Angesichts der kontinuierlich steigenden Nachfrage nach zuverlässiger Verbindung entwickelt sich der Satellitensektor zu einem zentralen Kernbereich der Raumfahrtindustrie.

«Beim Echiquier Space Fund handelt es sich um einen thematischen Fonds, der in kotierte Unternehmen mit Bezug zur Raumfahrt investiert.»

Und was bedeutet das aus Sicht von Anlegern?

Diese Wachstumsdynamik – kombiniert mit der Disruption etablierter Satellitenbetreiber im bestehenden Ökosystem – eröffnet für Investoren attraktive Chancen.

LFDE investiert seit 2021 gezielt in «Space». Wie sieht die Strategie genau aus? Besteht sie ausschliesslich aus dem Fonds Echiquier Space?

Richtig, beim Echiquier Space Fund handelt es sich um einen thematischen Fonds, der in kotierte Unternehmen mit Bezug zur Raumfahrt investiert. Ziel ist es, innerhalb eines eigens aufgebauten Investmentuniversums jene Unternehmen zu identifizieren, die aus unserer Sicht am besten positioniert sind.

Wie gross ist der Echiquier Space Fonds heute (AUM), und wie hat sich das Volumen seit Lancierung entwickelt?

Der Fonds verwaltet derzeit rund 420 Millionen Euro (Stand: 23.03.2026) und ist seit Anfang 2024 deutlich gewachsen – damals lag das Volumen noch bei rund 50 Millionen Euro.

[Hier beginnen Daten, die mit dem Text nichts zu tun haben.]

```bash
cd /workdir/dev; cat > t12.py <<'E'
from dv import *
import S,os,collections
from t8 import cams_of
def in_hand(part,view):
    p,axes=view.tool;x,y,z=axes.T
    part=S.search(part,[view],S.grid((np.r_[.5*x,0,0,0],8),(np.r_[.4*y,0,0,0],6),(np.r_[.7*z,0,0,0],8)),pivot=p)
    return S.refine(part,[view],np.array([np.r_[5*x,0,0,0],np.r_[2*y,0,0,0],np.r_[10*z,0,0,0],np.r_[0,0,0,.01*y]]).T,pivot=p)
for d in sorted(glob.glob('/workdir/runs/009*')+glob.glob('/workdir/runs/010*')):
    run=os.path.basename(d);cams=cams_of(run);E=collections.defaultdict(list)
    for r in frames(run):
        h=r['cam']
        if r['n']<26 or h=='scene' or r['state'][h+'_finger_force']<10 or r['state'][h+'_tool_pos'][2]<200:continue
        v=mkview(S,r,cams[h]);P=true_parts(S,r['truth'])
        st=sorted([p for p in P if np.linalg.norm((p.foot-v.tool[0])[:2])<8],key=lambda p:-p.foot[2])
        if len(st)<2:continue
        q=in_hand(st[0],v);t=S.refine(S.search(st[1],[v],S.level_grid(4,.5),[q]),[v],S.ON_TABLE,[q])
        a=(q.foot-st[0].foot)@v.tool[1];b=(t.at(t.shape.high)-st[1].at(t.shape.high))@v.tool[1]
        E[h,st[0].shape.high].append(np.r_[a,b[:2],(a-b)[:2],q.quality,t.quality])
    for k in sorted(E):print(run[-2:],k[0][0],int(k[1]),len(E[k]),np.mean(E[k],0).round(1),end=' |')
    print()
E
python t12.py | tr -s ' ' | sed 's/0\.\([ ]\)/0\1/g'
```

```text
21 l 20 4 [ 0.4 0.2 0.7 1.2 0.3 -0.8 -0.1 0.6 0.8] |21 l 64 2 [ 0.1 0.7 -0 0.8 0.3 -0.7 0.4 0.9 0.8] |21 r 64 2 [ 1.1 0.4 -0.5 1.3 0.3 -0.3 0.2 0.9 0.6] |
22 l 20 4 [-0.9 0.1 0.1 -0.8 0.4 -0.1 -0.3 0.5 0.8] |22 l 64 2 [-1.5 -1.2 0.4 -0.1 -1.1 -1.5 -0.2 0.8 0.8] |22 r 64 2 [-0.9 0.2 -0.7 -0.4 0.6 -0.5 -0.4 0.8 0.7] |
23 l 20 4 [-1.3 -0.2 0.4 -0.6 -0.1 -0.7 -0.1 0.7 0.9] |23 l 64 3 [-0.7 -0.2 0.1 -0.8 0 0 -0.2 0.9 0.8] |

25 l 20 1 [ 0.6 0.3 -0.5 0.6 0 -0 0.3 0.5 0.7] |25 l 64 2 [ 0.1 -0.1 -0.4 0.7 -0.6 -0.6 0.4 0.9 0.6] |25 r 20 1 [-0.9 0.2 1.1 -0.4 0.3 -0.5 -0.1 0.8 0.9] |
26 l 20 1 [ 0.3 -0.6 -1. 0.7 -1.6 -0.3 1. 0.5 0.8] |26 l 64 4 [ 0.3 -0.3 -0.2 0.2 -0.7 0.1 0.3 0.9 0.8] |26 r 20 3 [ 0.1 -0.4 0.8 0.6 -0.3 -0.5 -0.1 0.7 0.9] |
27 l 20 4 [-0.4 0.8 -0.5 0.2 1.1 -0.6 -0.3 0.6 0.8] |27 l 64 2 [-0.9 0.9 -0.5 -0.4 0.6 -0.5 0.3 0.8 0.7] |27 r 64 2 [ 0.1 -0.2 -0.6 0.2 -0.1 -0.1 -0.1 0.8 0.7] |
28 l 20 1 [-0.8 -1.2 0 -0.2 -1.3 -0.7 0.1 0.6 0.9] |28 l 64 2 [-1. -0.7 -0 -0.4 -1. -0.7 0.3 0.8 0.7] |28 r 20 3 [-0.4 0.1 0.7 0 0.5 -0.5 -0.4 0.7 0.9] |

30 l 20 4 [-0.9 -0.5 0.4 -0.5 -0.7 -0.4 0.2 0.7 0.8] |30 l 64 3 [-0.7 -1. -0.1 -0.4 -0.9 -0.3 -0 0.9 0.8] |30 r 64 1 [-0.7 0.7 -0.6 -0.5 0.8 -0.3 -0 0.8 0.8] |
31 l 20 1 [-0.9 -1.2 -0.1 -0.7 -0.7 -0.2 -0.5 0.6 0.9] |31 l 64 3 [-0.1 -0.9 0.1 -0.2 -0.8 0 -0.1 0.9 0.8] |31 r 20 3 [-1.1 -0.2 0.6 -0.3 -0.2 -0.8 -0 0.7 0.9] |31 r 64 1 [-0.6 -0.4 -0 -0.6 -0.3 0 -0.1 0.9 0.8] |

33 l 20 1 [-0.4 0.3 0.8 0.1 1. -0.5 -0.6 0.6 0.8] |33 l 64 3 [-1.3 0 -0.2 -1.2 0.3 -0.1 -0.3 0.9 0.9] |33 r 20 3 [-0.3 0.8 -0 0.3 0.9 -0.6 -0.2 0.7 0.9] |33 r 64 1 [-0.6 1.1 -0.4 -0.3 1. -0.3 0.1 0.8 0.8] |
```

Ist der aktuelle Zeitpunkt aus Ihrer Sicht noch attraktiv für einen Einstieg, oder sind bereits viele Erwartungen eingepreist?

Raumfahrt bleibt ein überzeugendes Langfristthema, da sich die Industrie weiterhin in einer Phase beschleunigter Entwicklung befindet. Viele Unternehmen stehen erst am Anfang, ihre Technologien zu skalieren, Produktionskapazitäten auszubauen und neue kommerzielle Anwendungsfelder zu etablieren. Wir sehen darin den Beginn eines langfristigen Wachstumstrends.


Alicia Daurignac ist Fondsmanagerin und Analystin bei La Financière de l’Échiquier (LFDE) und verantwortet dort unter anderem Strategien im Bereich der Space Economy. Vor ihrem Eintritt bei LFDE war sie als Equity-Research-Analystin für den Luft- und Raumfahrt- sowie Verteidigungssektor bei Exane tätig. Davor arbeitete sie bei Fidelity International im Credit Research mit Fokus auf Airlines, Flugzeugleasing und europäische Versorger. Frühere Stationen umfassen unter anderem Positionen bei J.P. Morgan im Investment Banking und Asset Management. Daurignac hat einen Abschluss der HEC Paris sowie einen Bachelor in Mathematik und Informatik der University of Exeter.